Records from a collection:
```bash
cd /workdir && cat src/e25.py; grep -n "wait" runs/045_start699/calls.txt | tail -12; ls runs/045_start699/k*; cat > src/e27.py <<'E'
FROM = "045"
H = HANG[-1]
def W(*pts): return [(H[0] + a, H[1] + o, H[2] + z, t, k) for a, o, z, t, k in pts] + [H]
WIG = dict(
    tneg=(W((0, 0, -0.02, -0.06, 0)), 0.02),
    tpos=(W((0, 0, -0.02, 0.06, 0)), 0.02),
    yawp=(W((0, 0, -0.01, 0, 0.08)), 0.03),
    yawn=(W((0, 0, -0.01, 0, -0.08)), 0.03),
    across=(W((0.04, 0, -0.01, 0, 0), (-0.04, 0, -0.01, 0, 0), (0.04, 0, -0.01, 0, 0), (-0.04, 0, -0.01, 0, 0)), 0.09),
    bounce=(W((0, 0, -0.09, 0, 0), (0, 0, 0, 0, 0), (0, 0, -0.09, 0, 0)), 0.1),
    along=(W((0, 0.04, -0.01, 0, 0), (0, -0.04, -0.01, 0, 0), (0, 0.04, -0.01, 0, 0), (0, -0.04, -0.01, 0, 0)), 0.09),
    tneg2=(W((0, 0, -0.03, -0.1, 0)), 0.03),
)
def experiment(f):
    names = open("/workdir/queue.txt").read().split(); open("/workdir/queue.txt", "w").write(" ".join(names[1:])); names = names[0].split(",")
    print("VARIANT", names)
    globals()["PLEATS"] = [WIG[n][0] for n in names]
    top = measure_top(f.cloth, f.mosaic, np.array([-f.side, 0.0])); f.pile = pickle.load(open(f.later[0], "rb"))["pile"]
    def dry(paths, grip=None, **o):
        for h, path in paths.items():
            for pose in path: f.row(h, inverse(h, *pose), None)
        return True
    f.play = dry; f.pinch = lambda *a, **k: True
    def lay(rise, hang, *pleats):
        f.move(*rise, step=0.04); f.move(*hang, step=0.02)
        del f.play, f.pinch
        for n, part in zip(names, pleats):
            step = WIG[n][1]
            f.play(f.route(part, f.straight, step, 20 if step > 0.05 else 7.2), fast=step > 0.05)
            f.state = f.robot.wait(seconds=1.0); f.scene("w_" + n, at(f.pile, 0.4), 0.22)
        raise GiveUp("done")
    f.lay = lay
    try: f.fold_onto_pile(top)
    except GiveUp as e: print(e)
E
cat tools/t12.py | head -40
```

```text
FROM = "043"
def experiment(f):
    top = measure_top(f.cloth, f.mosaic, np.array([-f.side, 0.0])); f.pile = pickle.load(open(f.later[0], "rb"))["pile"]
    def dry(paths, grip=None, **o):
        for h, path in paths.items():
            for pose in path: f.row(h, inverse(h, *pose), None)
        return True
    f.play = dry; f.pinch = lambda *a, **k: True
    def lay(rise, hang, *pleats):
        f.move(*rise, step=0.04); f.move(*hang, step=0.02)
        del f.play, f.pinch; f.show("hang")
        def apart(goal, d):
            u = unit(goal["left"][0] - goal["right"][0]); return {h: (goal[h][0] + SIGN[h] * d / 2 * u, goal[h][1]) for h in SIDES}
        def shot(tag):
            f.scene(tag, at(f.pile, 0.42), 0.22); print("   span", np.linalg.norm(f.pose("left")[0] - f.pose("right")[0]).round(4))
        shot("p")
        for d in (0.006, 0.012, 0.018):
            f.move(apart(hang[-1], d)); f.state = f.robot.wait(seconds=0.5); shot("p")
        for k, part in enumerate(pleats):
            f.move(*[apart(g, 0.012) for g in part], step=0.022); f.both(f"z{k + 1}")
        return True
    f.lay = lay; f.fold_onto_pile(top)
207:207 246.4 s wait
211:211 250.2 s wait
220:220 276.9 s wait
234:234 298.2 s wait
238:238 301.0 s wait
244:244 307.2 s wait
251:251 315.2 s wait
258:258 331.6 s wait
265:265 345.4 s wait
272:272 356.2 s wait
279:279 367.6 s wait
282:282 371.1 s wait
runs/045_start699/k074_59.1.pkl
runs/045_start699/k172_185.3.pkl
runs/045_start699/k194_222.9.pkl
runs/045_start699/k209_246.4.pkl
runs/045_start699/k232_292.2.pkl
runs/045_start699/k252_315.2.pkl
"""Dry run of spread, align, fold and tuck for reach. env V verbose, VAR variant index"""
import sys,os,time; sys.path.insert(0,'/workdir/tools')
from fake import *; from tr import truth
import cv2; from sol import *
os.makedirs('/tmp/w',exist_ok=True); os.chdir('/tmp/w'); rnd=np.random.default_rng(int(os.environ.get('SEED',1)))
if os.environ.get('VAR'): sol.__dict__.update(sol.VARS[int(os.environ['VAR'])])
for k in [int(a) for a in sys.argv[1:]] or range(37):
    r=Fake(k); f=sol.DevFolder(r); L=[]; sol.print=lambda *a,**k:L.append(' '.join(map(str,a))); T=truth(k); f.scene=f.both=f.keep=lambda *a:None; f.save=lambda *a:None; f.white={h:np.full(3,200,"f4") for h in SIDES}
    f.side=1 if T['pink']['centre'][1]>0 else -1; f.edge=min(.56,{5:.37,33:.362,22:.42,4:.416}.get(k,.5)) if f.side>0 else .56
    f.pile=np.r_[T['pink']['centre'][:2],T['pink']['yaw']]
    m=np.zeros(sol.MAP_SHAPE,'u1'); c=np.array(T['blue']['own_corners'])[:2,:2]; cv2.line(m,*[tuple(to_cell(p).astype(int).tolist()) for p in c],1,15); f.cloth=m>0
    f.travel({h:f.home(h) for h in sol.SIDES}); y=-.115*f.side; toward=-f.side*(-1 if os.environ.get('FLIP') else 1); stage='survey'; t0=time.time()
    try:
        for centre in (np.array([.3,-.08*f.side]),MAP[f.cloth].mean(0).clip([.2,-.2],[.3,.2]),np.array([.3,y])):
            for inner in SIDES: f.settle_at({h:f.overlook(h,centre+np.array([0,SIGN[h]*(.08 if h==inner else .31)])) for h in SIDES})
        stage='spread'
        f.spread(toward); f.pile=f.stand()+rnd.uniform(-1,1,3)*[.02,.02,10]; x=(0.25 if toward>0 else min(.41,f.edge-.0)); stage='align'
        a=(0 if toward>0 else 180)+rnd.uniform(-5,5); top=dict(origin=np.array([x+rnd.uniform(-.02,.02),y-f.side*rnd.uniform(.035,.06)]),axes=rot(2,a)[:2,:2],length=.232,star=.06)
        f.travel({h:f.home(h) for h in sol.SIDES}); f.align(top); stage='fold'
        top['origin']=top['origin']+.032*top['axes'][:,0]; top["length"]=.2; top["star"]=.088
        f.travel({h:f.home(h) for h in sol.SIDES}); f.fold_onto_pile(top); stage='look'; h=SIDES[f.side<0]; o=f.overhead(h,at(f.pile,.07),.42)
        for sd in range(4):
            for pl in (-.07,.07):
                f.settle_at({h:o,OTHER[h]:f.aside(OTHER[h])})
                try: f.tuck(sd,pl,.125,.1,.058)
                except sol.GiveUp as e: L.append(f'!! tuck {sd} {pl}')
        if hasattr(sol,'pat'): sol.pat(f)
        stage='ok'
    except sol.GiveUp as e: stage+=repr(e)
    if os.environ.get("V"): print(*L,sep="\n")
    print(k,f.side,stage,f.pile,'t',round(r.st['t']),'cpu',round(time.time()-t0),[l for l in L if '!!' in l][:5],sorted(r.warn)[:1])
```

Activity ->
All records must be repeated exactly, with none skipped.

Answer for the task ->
```bash
cd /workdir && cat src/e25.py; grep -n "wait" runs/045_start699/calls.txt | tail -12; ls runs/045_start699/k*; cat > src/e27.py <<'E'
FROM = "045"
H = HANG[-1]
def W(*pts): return [(H[0] + a, H[1] + o, H[2] + z, t, k) for a, o, z, t, k in pts] + [H]
WIG = dict(
    tneg=(W((0, 0, -0.02, -0.06, 0)), 0.02),
    tpos=(W((0, 0, -0.02, 0.06, 0)), 0.02),
    yawp=(W((0, 0, -0.01, 0, 0.08)), 0.03),
    yawn=(W((0, 0, -0.01, 0, -0.08)), 0.03),
    across=(W((0.04, 0, -0.01, 0, 0), (-0.04, 0, -0.01, 0, 0), (0.04, 0, -0.01, 0, 0), (-0.04, 0, -0.01, 0, 0)), 0.09),
    bounce=(W((0, 0, -0.09, 0, 0), (0, 0, 0, 0, 0), (0, 0, -0.09, 0, 0)), 0.1),
    along=(W((0, 0.04, -0.01, 0, 0), (0, -0.04, -0.01, 0, 0), (0, 0.04, -0.01, 0, 0), (0, -0.04, -0.01, 0, 0)), 0.09),
    tneg2=(W((0, 0, -0.03, -0.1, 0)), 0.03),
)
def experiment(f):
    names = open("/workdir/queue.txt").read().split(); open("/workdir/queue.txt", "w").write(" ".join(names[1:])); names = names[0].split(",")
    print("VARIANT", names)
    globals()["PLEATS"] = [WIG[n][0] for n in names]
    top = measure_top(f.cloth, f.mosaic, np.array([-f.side, 0.0])); f.pile = pickle.load(open(f.later[0], "rb"))["pile"]
    def dry(paths, grip=None, **o):
        for h, path in paths.items():
            for pose in path: f.row(h, inverse(h, *pose), None)
        return True
    f.play = dry; f.pinch = lambda *a, **k: True
    def lay(rise, hang, *pleats):
        f.move(*rise, step=0.04); f.move(*hang, step=0.02)
        del f.play, f.pinch
        for n, part in zip(names, pleats):
            step = WIG[n][1]
            f.play(f.route(part, f.straight, step, 20 if step > 0.05 else 7.2), fast=step > 0.05)
            f.state = f.robot.wait(seconds=1.0); f.scene("w_" + n, at(f.pile, 0.4), 0.22)
        raise GiveUp("done")
    f.lay = lay
    try: f.fold_onto_pile(top)
    except GiveUp as e: print(e)
E
cat tools/t12.py | head -40
```

```text
FROM = "043"
def experiment(f):
    top = measure_top(f.cloth, f.mosaic, np.array([-f.side, 0.0])); f.pile = pickle.load(open(f.later[0], "rb"))["pile"]
    def dry(paths, grip=None, **o):
        for h, path in paths.items():
            for pose in path: f.row(h, inverse(h, *pose), None)
        return True
    f.play = dry; f.pinch = lambda *a, **k: True
    def lay(rise, hang, *pleats):
        f.move(*rise, step=0.04); f.move(*hang, step=0.02)
        del f.play, f.pinch; f.show("hang")
        def apart(goal, d):
            u = unit(goal["left"][0] - goal["right"][0]); return {h: (goal[h][0] + SIGN[h] * d / 2 * u, goal[h][1]) for h in SIDES}
        def shot(tag):
            f.scene(tag, at(f.pile, 0.42), 0.22); print("   span", np.linalg.norm(f.pose("left")[0] - f.pose("right")[0]).round(4))
        shot("p")
        for d in (0.006, 0.012, 0.018):
            f.move(apart(hang[-1], d)); f.state = f.robot.wait(seconds=0.5); shot("p")
        for k, part in enumerate(pleats):
            f.move(*[apart(g, 0.012) for g in part], step=0.022); f.both(f"z{k + 1}")
        return True
    f.lay = lay; f.fold_onto_pile(top)
207:207 246.4 s wait
211:211 250.2 s wait
220:220 276.9 s wait
234:234 298.2 s wait
238:238 301.0 s wait
244:244 307.2 s wait
251:251 315.2 s wait
258:258 331.6 s wait
265:265 345.4 s wait
272:272 356.2 s wait
279:279 367.6 s wait
282:282 371.1 s wait
runs/045_start699/k074_59.1.pkl
runs/045_start699/k172_185.3.pkl
runs/045_start699/k194_222.9.pkl
runs/045_start699/k209_246.4.pkl
runs/045_start699/k232_292.2.pkl
runs/045_start699/k252_315.2.pkl
"""Dry run of spread, align, fold and tuck for reach. env V verbose, VAR variant index"""
import sys,os,time; sys.path.insert(0,'/workdir/tools')
from fake import *; from tr import truth
import cv2; from sol import *
os.makedirs('/tmp/w',exist_ok=True); os.chdir('/tmp/w'); rnd=np.random.default_rng(int(os.environ.get('SEED',1)))
if os.environ.get('VAR'): sol.__dict__.update(sol.VARS[int(os.environ['VAR'])])
for k in [int(a) for a in sys.argv[1:]] or range(37):
    r=Fake(k); f=sol.DevFolder(r); L=[]; sol.print=lambda *a,**k:L.append(' '.join(map(str,a))); T=truth(k); f.scene=f.both=f.keep=lambda *a:None; f.save=lambda *a:None; f.white={h:np.full(3,200,"f4") for h in SIDES}
    f.side=1 if T['pink']['centre'][1]>0 else -1; f.edge=min(.56,{5:.37,33:.362,22:.42,4:.416}.get(k,.5)) if f.side>0 else .56
    f.pile=np.r_[T['pink']['centre'][:2],T['pink']['yaw']]
    m=np.zeros(sol.MAP_SHAPE,'u1'); c=np.array(T['blue']['own_corners'])[:2,:2]; cv2.line(m,*[tuple(to_cell(p).astype(int).tolist()) for p in c],1,15); f.cloth=m>0
    f.travel({h:f.home(h) for h in sol.SIDES}); y=-.115*f.side; toward=-f.side*(-1 if os.environ.get('FLIP') else 1); stage='survey'; t0=time.time()
    try:
        for centre in (np.array([.3,-.08*f.side]),MAP[f.cloth].mean(0).clip([.2,-.2],[.3,.2]),np.array([.3,y])):
            for inner in SIDES: f.settle_at({h:f.overlook(h,centre+np.array([0,SIGN[h]*(.08 if h==inner else .31)])) for h in SIDES})
        stage='spread'
        f.spread(toward); f.pile=f.stand()+rnd.uniform(-1,1,3)*[.02,.02,10]; x=(0.25 if toward>0 else min(.41,f.edge-.0)); stage='align'
        a=(0 if toward>0 else 180)+rnd.uniform(-5,5); top=dict(origin=np.array([x+rnd.uniform(-.02,.02),y-f.side*rnd.uniform(.035,.06)]),axes=rot(2,a)[:2,:2],length=.232,star=.06)
        f.travel({h:f.home(h) for h in sol.SIDES}); f.align(top); stage='fold'
        top['origin']=top['origin']+.032*top['axes'][:,0]; top["length"]=.2; top["star"]=.088
        f.travel({h:f.home(h) for h in sol.SIDES}); f.fold_onto_pile(top); stage='look'; h=SIDES[f.side<0]; o=f.overhead(h,at(f.pile,.07),.42)
        for sd in range(4):
            for pl in (-.07,.07):
                f.settle_at({h:o,OTHER[h]:f.aside(OTHER[h])})
                try: f.tuck(sd,pl,.125,.1,.058)
                except sol.GiveUp as e: L.append(f'!! tuck {sd} {pl}')
        if hasattr(sol,'pat'): sol.pat(f)
        stage='ok'
    except sol.GiveUp as e: stage+=repr(e)
    if os.environ.get("V"): print(*L,sep="\n")
    print(k,f.side,stage,f.pile,'t',round(r.st['t']),'cpu',round(time.time()-t0),[l for l in L if '!!' in l][:5],sorted(r.warn)[:1])
```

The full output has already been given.